Logo que uma pessoa se sente só ou "separada",a angústia apodera-se dela e tanto faz que seja uma criança de seis meses como um adulto de quarenta ou mais anos.
Todos nós somos movidos pela necessidade de segurança e de bem estar e a nossa maior segurança é-nos dada pelo amor e protecção da mãe.
Portanto segurança essencial é igual a conservar o amor da mãe assim como angústia equivale à sensação de ter perdido esse amor,de ser moralmente rejeitada,e neste caso a sociedade assume simbolicamente o papel da mãe.
"Se cometeres um erro,se mostrares a tua verdadeira personalidade,deixarei de gostar de ti" ou seja"abandonar-te-ei"!
O homossexual sente obviamente que foi "abandonado" que cometeu uma falta e que deve pagar o que é justo, para ele ou ela é a lei da mãe/sociedade que já não gosta dele e que o repudia:Eis algumas declarações de analizandos meus homossexuais:"Minha mãe dizia-me sempre:Se desobedeceres,deixarei de gostar de ti.....!"De cada vez que praticava alguma"maldade",minha mãe amuava como se eu fosse um criminoso/a....!"Se continuares a ser mau/má abandonar-te-ei à esquina de uma rua qualquer,e Nosso Senhor tambem,o diabo virá buscar-te"-"Até à idade de 15 anos ouvi a minha mãe dizer-me;desobedeceste-me,só voltarei a falar-te quando me tiveres pedido perdão.Nesses momentos havia em mim muita angústia mas tambem muito ódio.Nunca era eu próprio.Devia ser sempre como a minha mãe queria que fosse e sei muito bem que,apesar da minha hostilidade contra ela,os seus amuos angustiavam-me tanto que fazia fosse o que fosse só para lhe agradar e apercerbo-me agora a que ponto tudo isso era profundamente inconsciente...!"
Conforme o que acabámos de ver a atitude da mãe/sociedade resume-se muitas vezes nisto:-Se não desempenhas o papel que eu exijo de ti,se infrigires a minha lei,se não fores o que eu quero que sejas,se não fizeres o que eu quero que sejas,se não fizeres o que eu quero que faças,abandonar-te-ei.Terás a sensação de ser moralmente culpado/a.Não te perdoarei e não te aceitarei de novo senão quando te submeteres à minha lei.
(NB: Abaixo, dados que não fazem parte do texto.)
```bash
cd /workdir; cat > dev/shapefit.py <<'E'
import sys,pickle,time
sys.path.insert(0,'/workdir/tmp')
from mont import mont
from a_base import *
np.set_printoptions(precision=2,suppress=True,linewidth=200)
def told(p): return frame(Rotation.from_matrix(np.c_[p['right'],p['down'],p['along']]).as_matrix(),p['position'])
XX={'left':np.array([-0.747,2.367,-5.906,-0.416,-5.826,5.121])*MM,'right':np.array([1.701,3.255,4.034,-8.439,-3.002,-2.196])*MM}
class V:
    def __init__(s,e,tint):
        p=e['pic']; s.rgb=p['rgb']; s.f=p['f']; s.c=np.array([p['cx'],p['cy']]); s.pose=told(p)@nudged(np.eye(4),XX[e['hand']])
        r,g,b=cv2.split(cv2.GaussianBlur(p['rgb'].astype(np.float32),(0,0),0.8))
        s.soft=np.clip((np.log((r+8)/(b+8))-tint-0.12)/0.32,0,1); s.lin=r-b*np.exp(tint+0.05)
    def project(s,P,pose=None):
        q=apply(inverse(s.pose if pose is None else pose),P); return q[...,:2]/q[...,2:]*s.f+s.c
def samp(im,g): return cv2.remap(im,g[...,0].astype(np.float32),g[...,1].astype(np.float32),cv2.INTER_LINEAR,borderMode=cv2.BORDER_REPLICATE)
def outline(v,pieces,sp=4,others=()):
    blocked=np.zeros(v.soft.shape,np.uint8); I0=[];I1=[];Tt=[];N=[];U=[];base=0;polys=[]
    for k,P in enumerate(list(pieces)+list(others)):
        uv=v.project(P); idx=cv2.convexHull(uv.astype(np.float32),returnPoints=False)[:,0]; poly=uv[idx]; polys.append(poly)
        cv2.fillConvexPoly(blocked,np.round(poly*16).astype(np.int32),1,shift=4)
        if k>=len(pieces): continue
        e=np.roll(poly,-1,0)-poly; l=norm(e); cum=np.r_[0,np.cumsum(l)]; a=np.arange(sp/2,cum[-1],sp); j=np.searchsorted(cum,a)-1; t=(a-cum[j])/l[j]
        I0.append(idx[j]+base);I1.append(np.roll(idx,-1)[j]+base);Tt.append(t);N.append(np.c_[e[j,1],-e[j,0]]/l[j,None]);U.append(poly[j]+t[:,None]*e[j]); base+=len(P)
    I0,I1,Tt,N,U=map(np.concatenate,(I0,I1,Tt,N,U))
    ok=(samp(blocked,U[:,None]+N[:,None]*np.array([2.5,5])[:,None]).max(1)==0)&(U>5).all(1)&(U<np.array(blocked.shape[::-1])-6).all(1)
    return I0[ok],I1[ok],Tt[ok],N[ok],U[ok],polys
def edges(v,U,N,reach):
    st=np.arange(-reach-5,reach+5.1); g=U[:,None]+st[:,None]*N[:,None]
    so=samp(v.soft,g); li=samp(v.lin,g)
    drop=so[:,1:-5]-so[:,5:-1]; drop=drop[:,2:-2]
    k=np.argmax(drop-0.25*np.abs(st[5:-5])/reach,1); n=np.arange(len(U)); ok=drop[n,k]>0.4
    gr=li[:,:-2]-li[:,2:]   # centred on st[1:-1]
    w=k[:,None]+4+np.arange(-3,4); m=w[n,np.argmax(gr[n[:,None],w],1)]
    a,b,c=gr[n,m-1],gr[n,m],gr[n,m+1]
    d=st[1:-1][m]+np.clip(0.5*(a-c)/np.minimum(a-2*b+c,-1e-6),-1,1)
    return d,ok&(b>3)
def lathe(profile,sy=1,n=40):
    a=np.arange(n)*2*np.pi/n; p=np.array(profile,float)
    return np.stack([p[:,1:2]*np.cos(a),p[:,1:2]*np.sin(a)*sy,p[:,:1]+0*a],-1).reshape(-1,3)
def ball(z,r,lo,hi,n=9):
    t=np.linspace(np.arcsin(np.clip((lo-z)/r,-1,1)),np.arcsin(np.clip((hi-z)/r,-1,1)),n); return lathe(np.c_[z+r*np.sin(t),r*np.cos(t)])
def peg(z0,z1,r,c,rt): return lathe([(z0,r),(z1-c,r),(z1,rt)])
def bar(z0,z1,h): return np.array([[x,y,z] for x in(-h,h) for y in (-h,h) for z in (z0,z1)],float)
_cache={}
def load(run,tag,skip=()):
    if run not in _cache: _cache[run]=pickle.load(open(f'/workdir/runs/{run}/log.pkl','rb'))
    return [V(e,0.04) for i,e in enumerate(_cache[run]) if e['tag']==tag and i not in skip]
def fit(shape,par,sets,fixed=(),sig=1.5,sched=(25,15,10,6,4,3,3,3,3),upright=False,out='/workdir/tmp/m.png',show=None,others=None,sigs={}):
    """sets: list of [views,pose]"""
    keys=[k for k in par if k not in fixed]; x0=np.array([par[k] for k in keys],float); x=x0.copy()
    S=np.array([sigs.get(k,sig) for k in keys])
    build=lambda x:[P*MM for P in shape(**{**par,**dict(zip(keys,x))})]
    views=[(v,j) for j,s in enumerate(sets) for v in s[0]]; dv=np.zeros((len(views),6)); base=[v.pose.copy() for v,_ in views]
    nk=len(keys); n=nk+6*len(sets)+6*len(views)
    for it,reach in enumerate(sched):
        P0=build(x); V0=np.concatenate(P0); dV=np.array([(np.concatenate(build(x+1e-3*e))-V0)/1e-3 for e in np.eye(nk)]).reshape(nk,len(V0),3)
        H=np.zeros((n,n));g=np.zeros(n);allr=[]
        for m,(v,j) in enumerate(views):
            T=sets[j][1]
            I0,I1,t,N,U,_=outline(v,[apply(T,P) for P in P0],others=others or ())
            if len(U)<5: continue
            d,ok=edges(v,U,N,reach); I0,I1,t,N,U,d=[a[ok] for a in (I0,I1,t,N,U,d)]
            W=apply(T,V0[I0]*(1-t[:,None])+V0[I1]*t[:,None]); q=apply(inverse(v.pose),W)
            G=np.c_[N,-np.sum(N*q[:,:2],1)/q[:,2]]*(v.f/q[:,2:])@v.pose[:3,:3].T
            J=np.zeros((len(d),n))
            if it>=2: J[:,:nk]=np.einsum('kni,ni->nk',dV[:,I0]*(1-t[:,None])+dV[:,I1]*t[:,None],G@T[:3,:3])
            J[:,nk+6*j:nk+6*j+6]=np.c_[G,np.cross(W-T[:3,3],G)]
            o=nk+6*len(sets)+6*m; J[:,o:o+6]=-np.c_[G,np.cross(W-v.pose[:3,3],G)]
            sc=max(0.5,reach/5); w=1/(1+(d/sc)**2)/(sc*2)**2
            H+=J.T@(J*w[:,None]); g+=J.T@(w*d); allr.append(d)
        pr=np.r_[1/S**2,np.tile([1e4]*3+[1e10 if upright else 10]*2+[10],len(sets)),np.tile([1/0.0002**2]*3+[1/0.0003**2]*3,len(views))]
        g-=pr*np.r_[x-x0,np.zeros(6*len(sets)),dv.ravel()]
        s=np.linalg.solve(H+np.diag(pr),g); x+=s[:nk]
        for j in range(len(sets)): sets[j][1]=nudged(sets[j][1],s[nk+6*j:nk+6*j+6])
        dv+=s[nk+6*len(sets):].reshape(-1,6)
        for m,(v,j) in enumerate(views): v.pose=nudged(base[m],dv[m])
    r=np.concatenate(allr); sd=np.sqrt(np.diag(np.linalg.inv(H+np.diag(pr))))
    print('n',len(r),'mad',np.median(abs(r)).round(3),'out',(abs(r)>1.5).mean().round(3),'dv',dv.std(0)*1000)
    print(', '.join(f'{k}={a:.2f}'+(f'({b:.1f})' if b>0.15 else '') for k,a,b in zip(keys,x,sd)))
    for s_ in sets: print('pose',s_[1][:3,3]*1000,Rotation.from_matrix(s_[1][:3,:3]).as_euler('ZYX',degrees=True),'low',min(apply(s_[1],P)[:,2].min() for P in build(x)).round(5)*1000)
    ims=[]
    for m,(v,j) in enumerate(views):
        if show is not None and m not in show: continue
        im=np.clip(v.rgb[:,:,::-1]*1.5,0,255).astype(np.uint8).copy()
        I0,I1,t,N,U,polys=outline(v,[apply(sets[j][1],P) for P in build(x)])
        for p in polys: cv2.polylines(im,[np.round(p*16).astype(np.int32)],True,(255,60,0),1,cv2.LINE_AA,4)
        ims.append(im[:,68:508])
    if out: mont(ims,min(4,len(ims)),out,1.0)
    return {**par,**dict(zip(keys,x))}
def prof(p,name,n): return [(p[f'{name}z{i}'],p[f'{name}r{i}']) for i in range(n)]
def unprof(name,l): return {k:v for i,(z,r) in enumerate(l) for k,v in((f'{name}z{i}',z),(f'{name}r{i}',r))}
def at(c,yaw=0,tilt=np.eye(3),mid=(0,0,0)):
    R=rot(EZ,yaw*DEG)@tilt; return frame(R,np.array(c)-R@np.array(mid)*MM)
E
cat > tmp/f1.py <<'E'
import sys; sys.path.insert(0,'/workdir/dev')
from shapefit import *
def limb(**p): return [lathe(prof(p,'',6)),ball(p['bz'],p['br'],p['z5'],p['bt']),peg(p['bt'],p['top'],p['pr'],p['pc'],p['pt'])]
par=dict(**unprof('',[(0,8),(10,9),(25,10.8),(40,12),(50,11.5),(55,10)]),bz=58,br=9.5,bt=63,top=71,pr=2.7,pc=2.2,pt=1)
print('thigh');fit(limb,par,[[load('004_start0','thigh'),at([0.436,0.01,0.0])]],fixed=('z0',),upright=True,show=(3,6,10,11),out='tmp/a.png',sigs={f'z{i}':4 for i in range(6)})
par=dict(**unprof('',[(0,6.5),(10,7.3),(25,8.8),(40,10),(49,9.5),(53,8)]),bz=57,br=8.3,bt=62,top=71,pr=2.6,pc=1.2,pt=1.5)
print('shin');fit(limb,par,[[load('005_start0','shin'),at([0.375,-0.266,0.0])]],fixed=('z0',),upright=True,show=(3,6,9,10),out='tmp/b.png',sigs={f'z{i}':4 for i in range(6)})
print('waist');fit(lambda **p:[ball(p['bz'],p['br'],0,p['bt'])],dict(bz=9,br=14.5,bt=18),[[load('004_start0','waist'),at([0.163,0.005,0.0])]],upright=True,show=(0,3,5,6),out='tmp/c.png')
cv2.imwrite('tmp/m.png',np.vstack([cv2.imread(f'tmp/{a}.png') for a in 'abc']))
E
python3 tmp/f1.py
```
O resultado lógico deste procedimento é o seguinte:Sempre que o sujeito comete uma falta,ou antes um erro,sente-se moralmente culpado,logo excluido,e ameaçado por perder o amor da mãe,leia-se a aceitação social,e ao mesmo tempo,por perder todo o sentimento de segurança.
E pouco a pouco,implacavelmente,como uma tenaz,a neurose instala-se e o homossexual rejeita o direito de viver,de ser feliz,de ter o seu lugar por direito próprio na sociedade, a espontaneidade,a autenticidade,a autonomia morrem e a opinião dos outros torna-se um molosso com o qual há que contemporizar a cada momento.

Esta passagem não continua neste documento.